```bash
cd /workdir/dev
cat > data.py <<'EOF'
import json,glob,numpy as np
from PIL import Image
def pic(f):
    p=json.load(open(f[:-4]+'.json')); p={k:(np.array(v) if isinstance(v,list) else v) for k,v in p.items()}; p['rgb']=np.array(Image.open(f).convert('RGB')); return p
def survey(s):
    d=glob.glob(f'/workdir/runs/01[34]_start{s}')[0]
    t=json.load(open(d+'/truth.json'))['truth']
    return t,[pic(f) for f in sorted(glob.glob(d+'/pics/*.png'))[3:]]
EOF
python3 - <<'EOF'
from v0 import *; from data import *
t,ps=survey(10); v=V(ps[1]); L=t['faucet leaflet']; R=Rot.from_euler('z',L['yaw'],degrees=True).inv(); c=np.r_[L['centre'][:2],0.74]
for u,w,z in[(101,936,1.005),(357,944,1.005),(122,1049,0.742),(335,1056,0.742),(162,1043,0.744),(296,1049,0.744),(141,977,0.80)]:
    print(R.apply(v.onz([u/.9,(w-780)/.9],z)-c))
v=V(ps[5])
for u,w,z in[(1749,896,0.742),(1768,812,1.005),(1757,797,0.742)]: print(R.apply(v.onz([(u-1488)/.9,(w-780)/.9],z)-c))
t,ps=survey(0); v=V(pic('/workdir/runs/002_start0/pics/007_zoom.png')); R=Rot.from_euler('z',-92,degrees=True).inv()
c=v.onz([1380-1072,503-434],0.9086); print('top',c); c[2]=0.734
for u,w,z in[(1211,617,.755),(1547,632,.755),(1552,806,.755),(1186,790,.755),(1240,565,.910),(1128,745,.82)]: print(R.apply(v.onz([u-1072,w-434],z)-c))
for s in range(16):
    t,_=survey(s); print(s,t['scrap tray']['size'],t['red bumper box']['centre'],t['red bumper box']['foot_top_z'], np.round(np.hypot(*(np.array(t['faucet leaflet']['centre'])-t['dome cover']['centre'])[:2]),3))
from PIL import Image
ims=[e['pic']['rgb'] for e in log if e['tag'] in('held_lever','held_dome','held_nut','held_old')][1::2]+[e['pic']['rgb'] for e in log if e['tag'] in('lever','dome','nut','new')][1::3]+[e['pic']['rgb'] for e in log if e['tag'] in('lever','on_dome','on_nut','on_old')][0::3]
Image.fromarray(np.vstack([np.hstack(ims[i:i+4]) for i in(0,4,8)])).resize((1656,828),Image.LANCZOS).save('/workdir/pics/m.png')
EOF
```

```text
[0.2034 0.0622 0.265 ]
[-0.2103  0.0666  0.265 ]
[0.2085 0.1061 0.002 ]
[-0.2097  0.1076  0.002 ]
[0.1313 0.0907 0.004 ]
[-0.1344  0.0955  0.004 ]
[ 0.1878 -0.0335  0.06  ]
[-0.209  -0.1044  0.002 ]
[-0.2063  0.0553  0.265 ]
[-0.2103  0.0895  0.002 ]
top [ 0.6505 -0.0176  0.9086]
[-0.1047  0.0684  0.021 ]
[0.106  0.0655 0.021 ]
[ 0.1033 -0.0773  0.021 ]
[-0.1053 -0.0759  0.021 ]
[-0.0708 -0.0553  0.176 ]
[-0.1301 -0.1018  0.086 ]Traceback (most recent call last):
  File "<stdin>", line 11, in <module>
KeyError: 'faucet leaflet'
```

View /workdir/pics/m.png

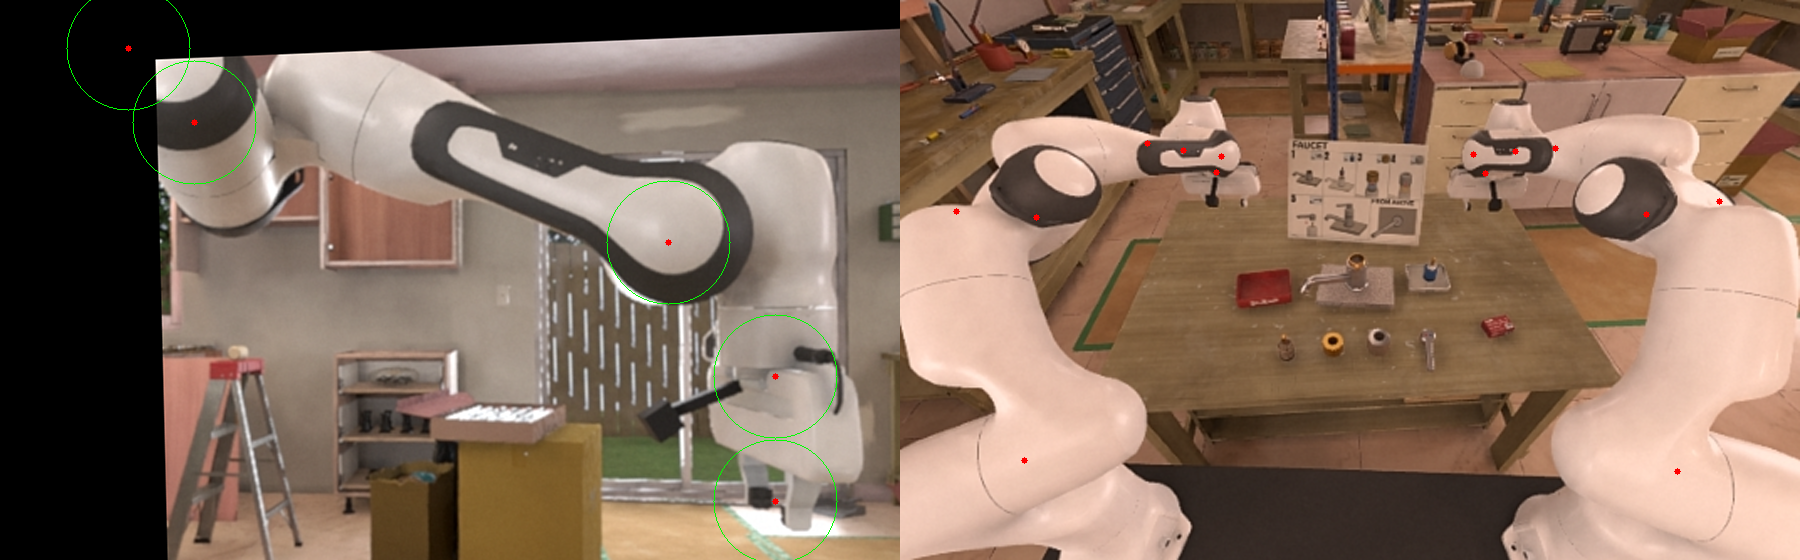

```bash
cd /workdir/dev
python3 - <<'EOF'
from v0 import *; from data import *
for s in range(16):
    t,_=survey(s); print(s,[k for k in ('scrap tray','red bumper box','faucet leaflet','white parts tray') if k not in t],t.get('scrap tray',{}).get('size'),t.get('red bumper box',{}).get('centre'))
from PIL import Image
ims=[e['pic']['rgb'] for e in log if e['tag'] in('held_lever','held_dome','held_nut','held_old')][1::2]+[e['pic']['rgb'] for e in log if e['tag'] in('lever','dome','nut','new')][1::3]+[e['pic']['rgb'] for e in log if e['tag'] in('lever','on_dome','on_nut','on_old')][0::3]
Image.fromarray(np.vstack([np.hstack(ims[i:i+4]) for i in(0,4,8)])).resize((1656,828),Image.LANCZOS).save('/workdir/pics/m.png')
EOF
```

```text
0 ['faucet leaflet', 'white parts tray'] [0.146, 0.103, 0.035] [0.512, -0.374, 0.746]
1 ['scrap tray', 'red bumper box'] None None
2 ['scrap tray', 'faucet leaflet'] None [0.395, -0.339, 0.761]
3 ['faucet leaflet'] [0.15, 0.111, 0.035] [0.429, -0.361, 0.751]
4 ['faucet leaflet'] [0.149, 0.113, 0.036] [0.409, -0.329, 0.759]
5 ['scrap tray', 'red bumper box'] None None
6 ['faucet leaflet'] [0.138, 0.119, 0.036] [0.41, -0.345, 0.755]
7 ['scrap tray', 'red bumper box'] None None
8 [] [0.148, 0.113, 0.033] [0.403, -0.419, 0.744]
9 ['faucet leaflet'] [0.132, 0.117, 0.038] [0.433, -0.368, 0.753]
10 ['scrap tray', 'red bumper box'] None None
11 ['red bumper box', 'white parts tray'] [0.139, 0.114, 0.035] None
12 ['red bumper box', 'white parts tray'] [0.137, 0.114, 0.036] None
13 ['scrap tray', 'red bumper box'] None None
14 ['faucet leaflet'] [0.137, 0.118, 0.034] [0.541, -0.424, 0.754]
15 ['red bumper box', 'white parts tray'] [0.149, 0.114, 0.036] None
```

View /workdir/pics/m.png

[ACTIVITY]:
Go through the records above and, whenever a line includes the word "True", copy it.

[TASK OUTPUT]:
t,ps=survey(10); v=V(ps[1]); L=t['faucet leaflet']; R=Rot.from_euler('z',L['yaw'],degrees=True).inv(); c=np.r_[L['centre'][:2],0.74]
t,ps=survey(0); v=V(pic('/workdir/runs/002_start0/pics/007_zoom.png')); R=Rot.from_euler('z',-92,degrees=True).inv()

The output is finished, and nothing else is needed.